I think the notion of a "cultureless" Church is a pipe dream. The Church is flesh and blood, not some ethereal, unconnected ideal floating in mid space....

All Saints of the Orthodox Church are saints in the Slavic tradition or any other Orthodox tradition. I don't where people get this idea that somehow their tradition defines the Church....

The Church is flesh and blood and Spirit.

If the priest had welcomed me home to Russian culture, I have no doubt that I would be referred to by the name of a "proper" saint and struggling to learn Old Slavonic in order to follow the Liturgy.  As it happens, my patron is not from a culture one typically thinks of as Eastern Orthodox (yet he is Orthodox, consistent with what Ukiemeister says), and the Liturgy, save for a few terms, is in my native English.

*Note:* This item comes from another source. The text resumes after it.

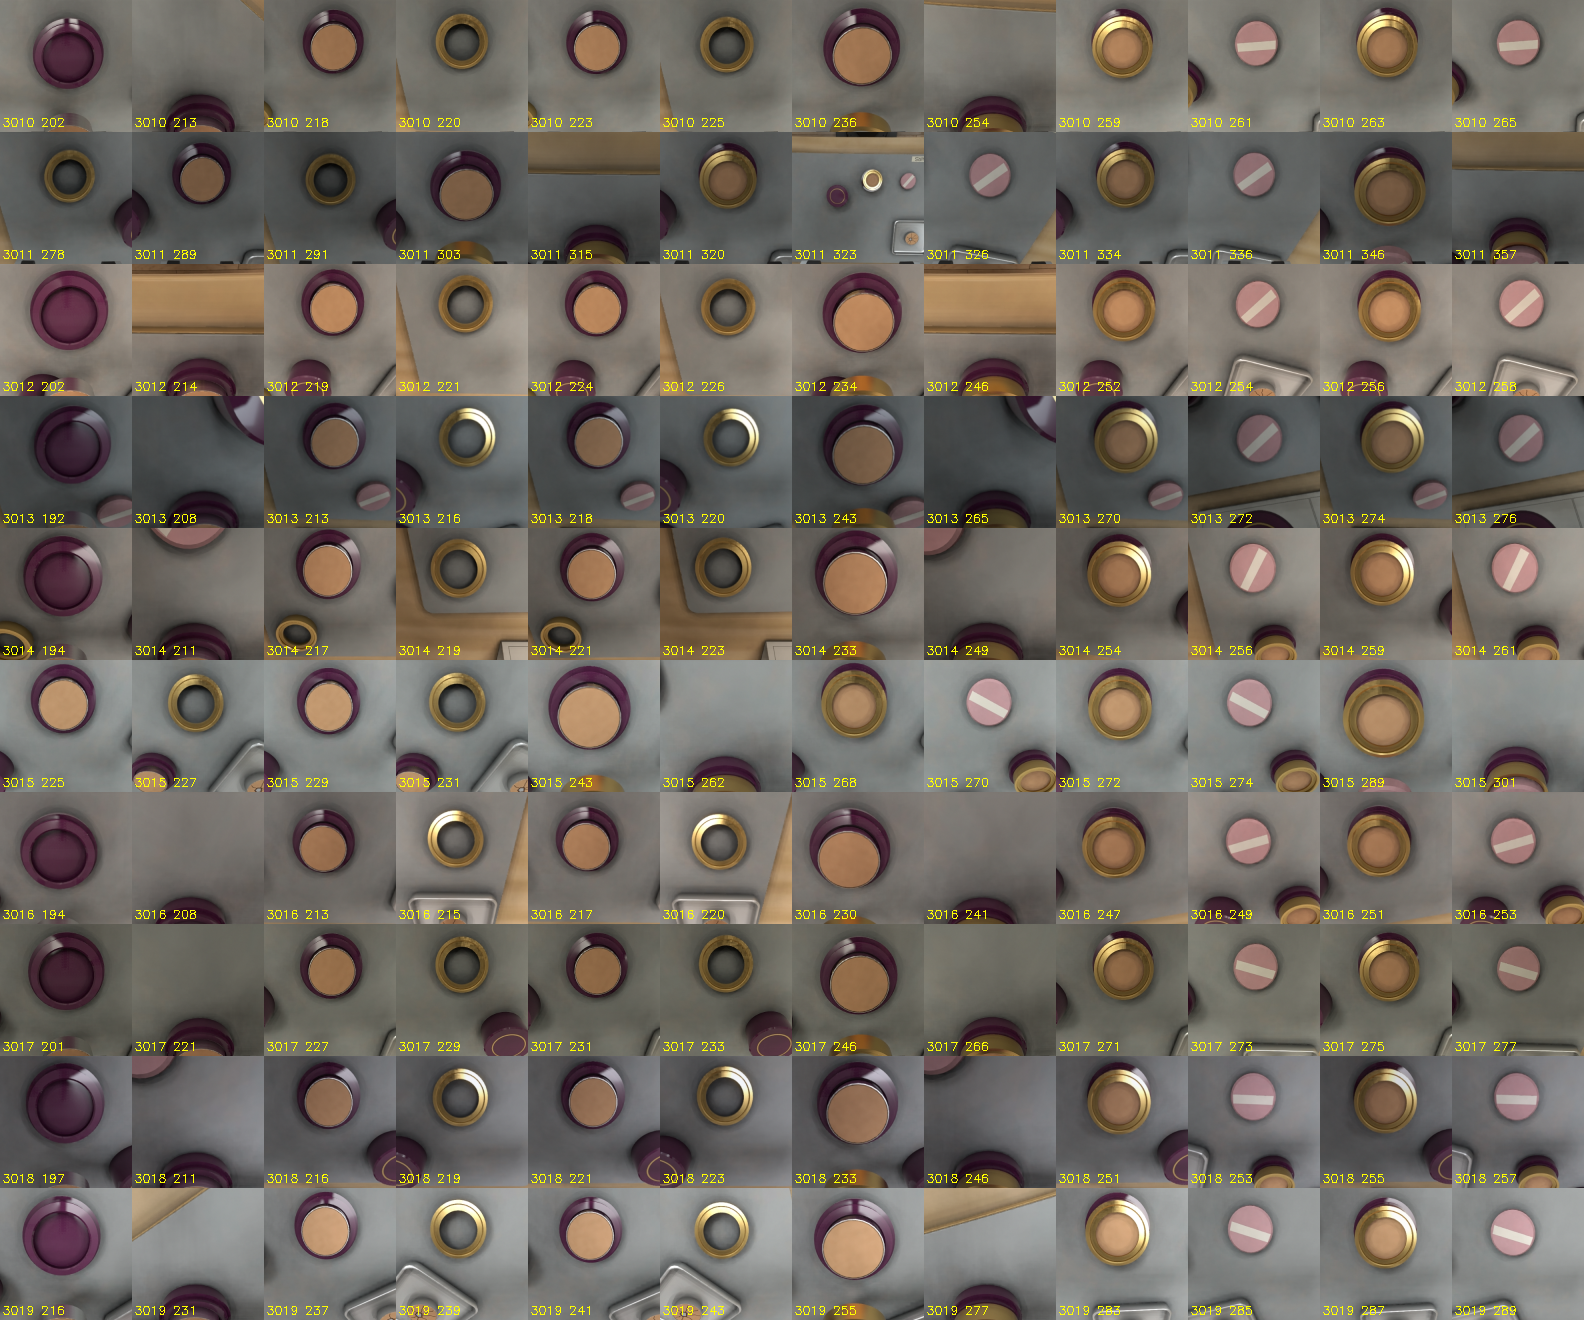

If the Church were merely flesh and blood, I would agree with AMM.  I would not feel at home at my parish.  But because the Church is Spirit, as well, I am at home.  If the Church were merely flesh and blood, how could I call these strangers, with whom I share neither flesh nor blood, my brothers and sisters?  But because the Church is Spirit, as well, they are my brothers and sisters; we are sons and daughters of the same Father.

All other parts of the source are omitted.